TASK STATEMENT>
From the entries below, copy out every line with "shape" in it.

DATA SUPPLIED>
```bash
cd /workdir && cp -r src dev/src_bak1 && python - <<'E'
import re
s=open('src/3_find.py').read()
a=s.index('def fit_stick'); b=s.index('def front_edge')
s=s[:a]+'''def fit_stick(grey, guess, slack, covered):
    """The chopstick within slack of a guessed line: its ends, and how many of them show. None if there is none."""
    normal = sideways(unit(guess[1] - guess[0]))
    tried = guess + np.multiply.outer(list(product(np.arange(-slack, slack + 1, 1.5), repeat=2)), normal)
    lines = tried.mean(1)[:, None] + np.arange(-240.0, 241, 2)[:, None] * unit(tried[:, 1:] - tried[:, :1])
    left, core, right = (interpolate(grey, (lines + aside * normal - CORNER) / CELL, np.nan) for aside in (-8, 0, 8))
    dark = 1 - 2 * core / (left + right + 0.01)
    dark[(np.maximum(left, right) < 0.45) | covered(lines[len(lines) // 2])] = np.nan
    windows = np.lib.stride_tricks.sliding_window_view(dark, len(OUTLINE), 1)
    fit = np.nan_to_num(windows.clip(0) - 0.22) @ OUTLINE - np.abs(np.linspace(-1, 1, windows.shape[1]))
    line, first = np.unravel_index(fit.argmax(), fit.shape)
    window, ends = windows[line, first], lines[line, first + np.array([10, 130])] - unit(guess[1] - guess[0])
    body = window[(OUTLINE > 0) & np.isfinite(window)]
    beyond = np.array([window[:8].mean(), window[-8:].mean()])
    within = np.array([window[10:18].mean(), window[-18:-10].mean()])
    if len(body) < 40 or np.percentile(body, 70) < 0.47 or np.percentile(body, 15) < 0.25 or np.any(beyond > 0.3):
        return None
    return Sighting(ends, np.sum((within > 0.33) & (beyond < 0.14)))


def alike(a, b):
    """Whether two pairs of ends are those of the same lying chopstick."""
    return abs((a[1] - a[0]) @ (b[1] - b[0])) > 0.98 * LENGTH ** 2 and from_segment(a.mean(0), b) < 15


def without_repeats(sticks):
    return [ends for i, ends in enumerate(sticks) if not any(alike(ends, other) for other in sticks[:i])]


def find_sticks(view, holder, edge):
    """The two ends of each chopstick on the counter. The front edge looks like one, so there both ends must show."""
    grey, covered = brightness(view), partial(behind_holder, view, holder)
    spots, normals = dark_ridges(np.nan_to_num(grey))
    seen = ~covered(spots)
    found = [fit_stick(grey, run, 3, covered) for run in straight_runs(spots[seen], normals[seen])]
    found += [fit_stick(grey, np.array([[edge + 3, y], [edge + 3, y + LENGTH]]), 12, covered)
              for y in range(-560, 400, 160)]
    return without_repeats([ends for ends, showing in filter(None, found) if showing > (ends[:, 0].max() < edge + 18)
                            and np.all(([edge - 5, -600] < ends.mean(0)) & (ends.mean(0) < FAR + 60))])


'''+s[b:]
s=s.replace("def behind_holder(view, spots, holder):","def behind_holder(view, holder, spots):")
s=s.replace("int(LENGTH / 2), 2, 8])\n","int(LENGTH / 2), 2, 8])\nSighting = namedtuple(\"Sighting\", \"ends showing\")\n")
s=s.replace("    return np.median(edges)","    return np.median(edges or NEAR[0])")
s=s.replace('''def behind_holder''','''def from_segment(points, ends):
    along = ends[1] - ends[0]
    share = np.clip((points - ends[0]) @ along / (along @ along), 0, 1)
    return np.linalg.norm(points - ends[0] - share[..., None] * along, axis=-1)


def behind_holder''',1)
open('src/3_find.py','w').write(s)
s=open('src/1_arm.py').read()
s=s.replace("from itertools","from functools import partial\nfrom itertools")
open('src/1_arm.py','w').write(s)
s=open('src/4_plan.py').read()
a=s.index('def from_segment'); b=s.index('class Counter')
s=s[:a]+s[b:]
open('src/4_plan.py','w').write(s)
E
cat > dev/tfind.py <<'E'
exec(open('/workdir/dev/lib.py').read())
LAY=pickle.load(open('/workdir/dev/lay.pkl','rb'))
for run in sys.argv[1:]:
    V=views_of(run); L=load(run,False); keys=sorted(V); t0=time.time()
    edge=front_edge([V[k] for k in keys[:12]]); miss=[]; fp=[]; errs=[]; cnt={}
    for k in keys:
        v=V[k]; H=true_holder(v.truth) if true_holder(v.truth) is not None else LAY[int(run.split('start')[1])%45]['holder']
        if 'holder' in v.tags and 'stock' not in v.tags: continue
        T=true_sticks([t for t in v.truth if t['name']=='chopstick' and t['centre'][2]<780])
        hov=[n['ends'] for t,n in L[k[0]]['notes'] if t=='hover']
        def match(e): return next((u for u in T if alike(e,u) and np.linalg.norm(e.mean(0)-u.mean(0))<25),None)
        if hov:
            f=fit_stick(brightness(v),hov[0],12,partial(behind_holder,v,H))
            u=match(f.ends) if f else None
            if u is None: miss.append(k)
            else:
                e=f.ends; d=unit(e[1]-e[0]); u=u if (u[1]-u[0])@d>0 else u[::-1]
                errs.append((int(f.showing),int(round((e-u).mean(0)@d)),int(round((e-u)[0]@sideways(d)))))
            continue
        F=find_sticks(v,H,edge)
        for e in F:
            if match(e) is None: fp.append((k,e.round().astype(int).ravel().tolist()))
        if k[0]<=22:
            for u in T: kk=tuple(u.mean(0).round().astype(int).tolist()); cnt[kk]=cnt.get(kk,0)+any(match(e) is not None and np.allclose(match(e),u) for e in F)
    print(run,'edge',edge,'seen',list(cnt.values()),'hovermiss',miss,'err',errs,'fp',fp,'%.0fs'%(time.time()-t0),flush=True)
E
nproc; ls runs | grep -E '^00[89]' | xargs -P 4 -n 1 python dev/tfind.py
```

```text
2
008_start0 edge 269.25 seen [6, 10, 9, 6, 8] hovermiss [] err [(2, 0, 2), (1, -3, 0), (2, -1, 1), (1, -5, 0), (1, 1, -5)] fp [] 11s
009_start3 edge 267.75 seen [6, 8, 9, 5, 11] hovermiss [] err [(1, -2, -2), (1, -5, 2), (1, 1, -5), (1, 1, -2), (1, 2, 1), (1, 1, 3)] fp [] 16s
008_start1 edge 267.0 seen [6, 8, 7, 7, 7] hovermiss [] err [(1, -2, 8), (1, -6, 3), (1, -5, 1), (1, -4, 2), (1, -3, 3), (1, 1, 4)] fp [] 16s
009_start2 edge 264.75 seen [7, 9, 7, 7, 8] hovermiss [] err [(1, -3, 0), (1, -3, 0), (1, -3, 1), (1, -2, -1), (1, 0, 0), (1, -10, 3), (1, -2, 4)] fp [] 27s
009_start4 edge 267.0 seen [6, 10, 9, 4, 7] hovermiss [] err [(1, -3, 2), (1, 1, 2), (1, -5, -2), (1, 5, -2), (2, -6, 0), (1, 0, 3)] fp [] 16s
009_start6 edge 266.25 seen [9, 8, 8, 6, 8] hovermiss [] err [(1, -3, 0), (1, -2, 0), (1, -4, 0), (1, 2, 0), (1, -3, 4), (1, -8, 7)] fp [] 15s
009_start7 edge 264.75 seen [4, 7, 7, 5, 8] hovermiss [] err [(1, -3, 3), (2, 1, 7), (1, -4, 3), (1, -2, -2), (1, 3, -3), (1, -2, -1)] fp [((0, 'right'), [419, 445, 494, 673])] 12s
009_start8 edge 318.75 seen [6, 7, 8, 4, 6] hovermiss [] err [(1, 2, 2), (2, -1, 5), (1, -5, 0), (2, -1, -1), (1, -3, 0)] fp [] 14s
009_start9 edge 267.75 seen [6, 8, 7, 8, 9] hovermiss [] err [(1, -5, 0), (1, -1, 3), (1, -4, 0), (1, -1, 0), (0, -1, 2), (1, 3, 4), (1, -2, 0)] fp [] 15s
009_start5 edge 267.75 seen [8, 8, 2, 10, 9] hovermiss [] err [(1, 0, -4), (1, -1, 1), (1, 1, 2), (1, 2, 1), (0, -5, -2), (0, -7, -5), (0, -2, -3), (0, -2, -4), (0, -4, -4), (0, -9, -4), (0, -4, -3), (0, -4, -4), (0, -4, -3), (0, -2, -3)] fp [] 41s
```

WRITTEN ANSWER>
    fit = np.nan_to_num(windows.clip(0) - 0.22) @ OUTLINE - np.abs(np.linspace(-1, 1, windows.shape[1]))
    line, first = np.unravel_index(fit.argmax(), fit.shape)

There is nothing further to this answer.